In early benchmarks, AMD demonstrated that EPYC Turin processors can deliver up to twice the performance of Intel’s Xeon 6, particularly HPC (High-Performance Computing) applications. This makes the EPYC chips particularly effective for highly parallelized workloads.
Additionally, the native DDR5 memory support and 12 memory channels in EPYC Turin processors allow for higher memory bandwidth, vital for big data and real-time analytics environments. Intel’s Xeon 6, while competent, lags in this aspect, offering fewer memory channels and lower overall bandwidth.

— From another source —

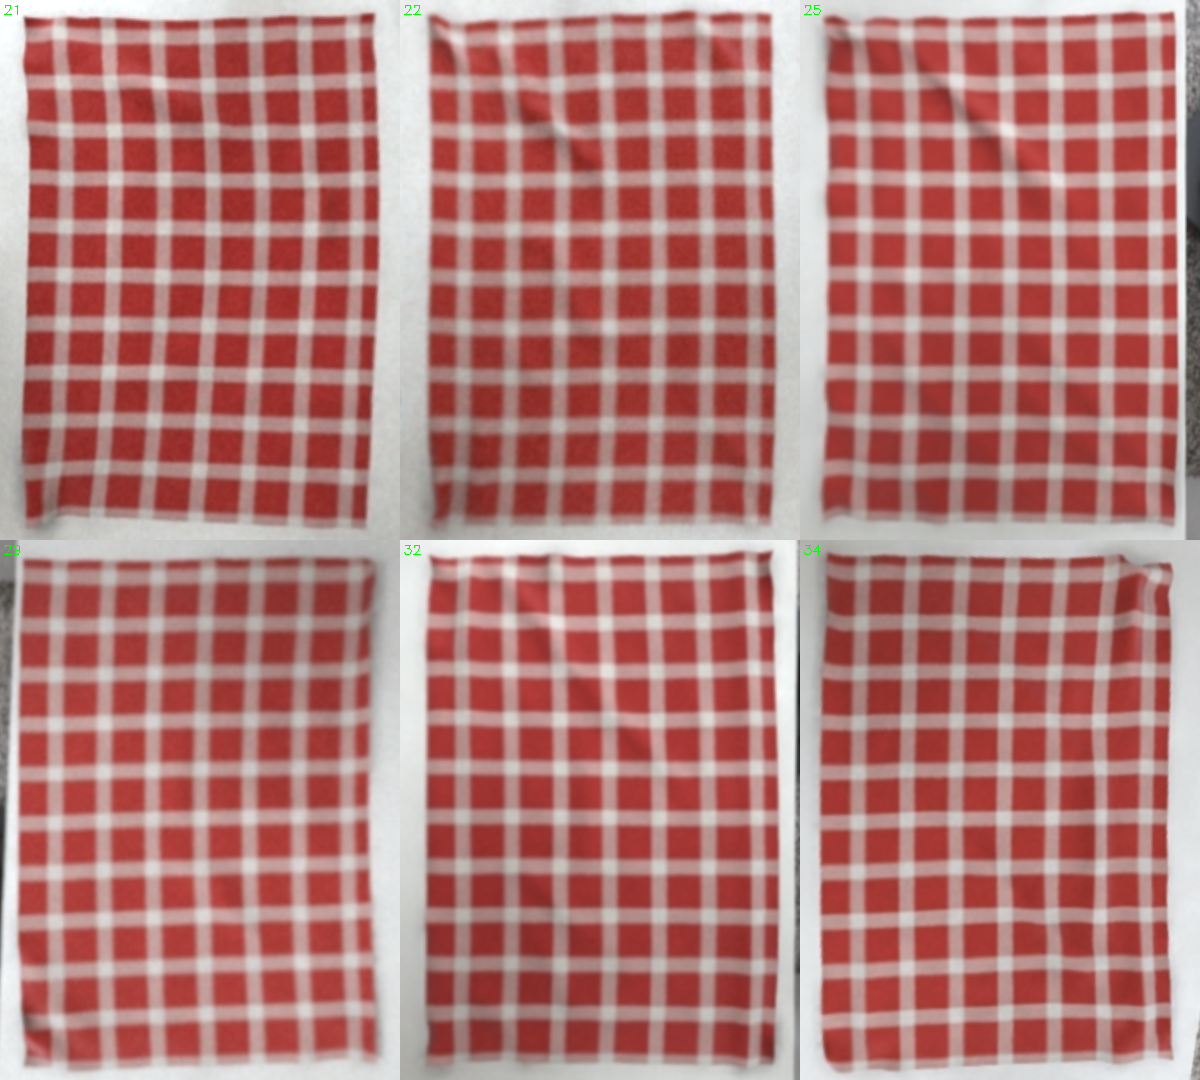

Moreover, cost-per-performance is another area where EPYC Turin shines. While Intel’s Xeon 6 series performs well in traditional workloads, AMD’s EPYC processors provide a more powerful solution for modern, scalable workloads.
They manage to maintain energy efficiency while still delivering top-tier performance, giving data centers and enterprise users a more attractive option for handling intensive computing tasks. This balance of performance, core density, and efficiency makes EPYC Turin a compelling choice over its Xeon competition.
What can you expect from the new 5th-generation AMD EPYC?
AMD’s new 5th-generation EPYC processors are set to disrupt the server market with their greater core density, cutting-edge technology support, and improved energy efficiency. These CPUs promise an outstanding cost-performance ratio, making them ideal for businesses aiming to boost performance without increasing power consumption.
A significant advantage is their compatibility with the SP5 socket used by the previous EPYC generation. Data centers can upgrade their systems without overhauling their entire infrastructure, leading to significant cost savings. This strategic move by AMD emphasizes its commitment to offering scalable solutions that can be implemented quickly and efficiently.
These advancements are expected to expand AMD’s presence in the server market, positioning the EPYC Turin processors as a powerful and energy-efficient alternative to Intel, especially for modern workloads that demand high processing power and architectural flexibility.